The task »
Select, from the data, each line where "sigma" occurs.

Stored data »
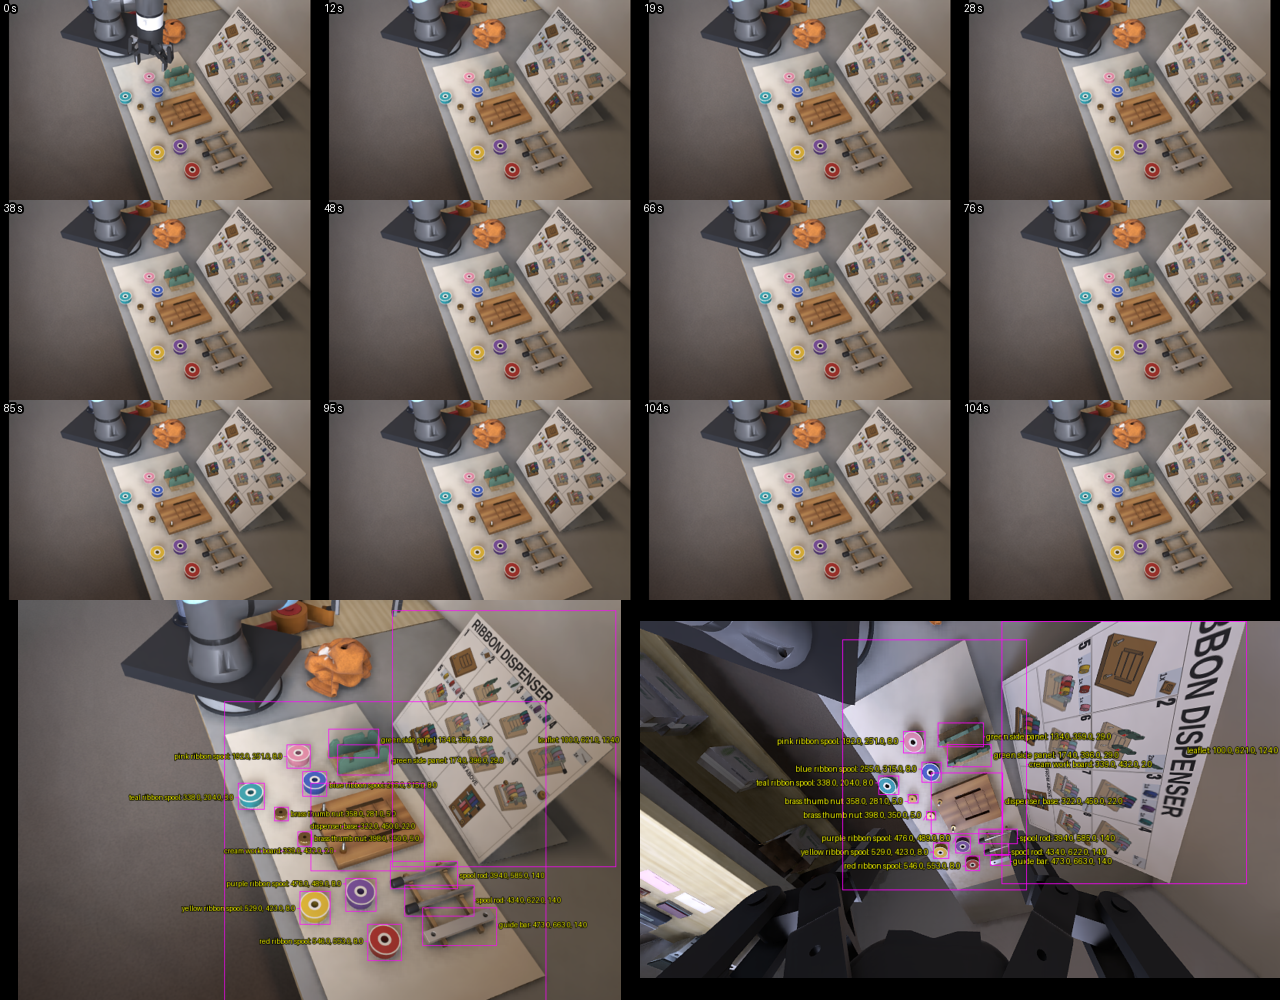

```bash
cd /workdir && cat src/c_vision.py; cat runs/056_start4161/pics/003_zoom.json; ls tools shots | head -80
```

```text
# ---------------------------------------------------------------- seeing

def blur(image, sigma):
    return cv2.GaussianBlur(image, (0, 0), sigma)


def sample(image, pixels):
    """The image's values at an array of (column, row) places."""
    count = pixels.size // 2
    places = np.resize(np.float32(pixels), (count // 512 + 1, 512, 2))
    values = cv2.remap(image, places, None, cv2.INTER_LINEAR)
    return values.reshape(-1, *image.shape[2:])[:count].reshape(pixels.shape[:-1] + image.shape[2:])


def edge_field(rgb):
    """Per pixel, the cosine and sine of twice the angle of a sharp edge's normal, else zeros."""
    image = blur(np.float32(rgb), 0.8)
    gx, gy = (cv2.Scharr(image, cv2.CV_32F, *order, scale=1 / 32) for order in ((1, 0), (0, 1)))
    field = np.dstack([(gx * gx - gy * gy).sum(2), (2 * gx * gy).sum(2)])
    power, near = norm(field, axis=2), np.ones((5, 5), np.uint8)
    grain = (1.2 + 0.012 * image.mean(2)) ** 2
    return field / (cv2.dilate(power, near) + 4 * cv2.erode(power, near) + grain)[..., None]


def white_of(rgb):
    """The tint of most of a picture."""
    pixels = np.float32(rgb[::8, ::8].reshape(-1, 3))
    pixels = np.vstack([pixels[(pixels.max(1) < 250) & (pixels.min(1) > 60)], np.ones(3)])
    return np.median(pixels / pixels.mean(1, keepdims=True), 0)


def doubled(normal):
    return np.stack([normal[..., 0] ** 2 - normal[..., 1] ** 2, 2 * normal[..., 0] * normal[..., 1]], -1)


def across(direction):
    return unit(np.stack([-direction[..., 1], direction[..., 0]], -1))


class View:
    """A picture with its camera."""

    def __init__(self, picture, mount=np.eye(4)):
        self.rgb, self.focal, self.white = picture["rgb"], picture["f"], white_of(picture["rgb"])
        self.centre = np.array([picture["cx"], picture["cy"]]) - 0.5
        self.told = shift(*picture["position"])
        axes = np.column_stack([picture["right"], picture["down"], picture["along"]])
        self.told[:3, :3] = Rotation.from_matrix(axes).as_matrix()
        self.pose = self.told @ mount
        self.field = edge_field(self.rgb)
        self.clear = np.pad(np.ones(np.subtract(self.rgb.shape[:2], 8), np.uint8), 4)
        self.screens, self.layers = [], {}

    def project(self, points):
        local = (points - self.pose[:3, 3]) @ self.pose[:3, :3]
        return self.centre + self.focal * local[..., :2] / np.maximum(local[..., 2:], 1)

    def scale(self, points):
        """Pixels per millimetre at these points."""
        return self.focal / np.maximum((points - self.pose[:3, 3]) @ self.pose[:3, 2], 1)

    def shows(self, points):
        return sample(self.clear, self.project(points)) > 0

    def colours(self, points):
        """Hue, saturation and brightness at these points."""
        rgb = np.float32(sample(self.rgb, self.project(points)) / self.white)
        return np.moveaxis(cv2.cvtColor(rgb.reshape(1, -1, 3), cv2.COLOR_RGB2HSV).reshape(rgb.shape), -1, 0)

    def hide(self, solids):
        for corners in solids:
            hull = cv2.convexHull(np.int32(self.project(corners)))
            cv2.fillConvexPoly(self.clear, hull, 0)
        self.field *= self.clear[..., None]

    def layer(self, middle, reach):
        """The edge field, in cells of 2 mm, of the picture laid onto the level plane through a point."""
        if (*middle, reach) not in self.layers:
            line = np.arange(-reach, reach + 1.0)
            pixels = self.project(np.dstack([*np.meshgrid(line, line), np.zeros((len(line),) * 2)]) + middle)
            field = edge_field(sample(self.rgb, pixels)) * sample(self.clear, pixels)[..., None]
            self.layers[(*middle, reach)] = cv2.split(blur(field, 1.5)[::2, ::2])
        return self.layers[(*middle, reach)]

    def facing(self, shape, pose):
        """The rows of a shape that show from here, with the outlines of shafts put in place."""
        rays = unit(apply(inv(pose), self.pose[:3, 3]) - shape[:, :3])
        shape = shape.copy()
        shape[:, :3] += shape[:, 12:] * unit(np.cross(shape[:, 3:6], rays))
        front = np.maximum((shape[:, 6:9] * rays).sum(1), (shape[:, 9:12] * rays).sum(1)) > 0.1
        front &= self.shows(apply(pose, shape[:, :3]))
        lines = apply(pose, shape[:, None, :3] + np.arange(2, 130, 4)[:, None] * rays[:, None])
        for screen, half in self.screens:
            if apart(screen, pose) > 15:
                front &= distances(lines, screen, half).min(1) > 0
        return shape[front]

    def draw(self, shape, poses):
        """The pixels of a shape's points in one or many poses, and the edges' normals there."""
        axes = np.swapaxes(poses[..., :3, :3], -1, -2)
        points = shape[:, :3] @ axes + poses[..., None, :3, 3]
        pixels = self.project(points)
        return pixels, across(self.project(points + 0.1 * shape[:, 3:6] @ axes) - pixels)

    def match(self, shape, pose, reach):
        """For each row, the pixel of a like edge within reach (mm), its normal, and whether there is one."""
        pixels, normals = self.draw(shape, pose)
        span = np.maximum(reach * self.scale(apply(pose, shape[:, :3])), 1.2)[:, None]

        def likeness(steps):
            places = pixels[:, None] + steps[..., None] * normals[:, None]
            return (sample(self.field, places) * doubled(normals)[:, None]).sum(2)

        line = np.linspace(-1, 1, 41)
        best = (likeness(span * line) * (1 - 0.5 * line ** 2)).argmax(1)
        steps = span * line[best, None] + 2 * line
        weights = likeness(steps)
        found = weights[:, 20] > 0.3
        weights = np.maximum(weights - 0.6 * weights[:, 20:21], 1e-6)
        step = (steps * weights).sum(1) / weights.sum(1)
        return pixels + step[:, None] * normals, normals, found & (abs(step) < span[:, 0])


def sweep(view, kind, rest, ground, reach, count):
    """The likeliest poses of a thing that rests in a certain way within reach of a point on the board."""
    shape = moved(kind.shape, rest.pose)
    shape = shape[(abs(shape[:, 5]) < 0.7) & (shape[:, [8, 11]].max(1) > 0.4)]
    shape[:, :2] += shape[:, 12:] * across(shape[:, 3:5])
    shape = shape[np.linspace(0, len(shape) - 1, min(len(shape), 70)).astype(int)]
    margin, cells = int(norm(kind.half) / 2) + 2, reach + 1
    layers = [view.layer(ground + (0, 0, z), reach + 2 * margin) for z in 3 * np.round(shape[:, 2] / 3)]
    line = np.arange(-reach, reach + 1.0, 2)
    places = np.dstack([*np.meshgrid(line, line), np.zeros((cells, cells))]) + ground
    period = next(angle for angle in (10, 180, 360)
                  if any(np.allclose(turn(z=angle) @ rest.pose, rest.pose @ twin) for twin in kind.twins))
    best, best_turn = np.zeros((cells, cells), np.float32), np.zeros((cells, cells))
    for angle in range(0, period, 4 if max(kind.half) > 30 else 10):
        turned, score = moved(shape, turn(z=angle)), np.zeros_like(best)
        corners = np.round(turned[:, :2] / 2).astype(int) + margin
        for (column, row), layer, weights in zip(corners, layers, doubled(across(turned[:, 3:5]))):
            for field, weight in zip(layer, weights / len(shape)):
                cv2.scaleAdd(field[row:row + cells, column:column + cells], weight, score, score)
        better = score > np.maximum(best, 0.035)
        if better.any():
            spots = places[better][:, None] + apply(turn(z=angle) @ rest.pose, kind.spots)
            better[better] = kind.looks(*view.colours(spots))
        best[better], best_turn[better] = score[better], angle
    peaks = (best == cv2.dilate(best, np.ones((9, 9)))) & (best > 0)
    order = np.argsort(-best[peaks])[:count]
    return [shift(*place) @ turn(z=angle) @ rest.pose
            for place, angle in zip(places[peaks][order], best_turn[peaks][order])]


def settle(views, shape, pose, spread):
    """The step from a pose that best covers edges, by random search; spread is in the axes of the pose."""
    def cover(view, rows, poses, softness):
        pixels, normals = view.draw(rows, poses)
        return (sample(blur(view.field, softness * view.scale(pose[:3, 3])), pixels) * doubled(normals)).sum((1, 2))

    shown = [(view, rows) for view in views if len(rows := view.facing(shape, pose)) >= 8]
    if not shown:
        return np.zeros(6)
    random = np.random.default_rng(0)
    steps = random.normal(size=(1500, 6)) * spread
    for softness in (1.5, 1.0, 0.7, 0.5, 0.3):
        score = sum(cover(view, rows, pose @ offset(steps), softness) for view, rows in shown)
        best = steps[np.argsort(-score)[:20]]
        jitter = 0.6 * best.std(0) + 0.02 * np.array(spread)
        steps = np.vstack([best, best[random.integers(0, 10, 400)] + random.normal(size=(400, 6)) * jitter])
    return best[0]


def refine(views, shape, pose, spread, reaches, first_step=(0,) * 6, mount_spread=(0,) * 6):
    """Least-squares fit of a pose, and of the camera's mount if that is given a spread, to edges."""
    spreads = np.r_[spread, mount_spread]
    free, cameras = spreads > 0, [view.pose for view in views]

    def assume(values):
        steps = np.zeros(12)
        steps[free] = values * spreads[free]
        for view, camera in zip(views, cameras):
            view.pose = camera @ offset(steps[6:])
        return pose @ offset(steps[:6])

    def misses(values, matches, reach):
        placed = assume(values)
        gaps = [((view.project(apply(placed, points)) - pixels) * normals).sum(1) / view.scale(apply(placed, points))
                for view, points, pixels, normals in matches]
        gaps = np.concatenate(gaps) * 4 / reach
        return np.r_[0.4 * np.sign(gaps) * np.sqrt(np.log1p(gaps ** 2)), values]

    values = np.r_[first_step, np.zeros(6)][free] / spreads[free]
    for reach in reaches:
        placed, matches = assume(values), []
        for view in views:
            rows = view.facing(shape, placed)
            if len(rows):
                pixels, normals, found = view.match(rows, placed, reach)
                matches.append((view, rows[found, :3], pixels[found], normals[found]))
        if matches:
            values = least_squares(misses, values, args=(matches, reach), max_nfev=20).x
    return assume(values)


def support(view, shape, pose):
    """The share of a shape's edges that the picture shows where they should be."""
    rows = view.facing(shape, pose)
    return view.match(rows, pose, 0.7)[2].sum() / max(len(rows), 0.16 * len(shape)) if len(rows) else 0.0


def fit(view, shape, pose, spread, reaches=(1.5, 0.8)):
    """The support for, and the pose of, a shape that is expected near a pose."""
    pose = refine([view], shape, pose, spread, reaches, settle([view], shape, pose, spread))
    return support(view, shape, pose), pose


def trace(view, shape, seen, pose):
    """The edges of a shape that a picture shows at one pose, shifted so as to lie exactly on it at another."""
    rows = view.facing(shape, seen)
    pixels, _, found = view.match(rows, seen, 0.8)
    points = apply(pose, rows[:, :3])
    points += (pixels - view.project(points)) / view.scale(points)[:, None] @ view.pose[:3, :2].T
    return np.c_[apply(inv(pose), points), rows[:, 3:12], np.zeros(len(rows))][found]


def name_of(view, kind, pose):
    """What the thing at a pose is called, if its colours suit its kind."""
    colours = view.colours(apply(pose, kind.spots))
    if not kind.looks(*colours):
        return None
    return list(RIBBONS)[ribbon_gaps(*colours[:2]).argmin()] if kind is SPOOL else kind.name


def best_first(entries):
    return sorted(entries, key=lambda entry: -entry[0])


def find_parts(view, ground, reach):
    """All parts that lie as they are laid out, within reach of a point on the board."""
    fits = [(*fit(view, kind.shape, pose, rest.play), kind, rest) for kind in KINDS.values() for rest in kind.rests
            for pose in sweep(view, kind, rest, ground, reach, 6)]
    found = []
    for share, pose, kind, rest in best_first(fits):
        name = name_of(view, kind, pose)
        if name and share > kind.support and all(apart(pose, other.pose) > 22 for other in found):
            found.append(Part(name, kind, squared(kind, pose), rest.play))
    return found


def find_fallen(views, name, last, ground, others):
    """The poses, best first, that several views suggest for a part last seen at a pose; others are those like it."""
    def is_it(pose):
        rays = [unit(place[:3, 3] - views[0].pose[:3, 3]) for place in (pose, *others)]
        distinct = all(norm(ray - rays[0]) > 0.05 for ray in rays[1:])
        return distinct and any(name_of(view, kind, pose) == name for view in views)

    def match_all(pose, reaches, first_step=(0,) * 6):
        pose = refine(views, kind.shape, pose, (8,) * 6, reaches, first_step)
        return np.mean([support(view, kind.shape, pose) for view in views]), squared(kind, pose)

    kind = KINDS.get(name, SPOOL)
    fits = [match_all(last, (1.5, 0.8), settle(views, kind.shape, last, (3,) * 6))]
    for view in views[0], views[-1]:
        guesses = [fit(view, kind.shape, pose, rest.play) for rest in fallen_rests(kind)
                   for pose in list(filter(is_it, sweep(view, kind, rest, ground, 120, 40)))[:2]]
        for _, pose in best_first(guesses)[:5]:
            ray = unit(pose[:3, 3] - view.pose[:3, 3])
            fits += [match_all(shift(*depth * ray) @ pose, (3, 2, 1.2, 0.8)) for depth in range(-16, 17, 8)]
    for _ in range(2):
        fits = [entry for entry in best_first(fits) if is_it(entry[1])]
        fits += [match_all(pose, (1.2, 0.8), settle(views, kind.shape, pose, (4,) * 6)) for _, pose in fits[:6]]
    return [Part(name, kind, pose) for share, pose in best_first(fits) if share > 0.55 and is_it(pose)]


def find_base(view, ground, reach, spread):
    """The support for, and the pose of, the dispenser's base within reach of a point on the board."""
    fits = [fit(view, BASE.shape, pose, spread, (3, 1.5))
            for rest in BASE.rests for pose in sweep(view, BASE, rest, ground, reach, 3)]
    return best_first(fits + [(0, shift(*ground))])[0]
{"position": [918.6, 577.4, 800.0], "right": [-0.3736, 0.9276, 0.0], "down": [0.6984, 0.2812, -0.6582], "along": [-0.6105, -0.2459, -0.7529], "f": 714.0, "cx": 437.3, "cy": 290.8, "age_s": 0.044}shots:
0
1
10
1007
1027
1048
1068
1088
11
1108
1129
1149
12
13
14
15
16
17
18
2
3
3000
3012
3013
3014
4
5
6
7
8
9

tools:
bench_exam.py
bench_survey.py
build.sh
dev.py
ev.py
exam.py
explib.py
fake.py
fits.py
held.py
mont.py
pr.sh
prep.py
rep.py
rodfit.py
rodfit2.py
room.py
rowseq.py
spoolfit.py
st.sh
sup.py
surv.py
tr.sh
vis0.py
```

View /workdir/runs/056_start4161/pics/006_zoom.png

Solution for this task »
def blur(image, sigma):
    return cv2.GaussianBlur(image, (0, 0), sigma)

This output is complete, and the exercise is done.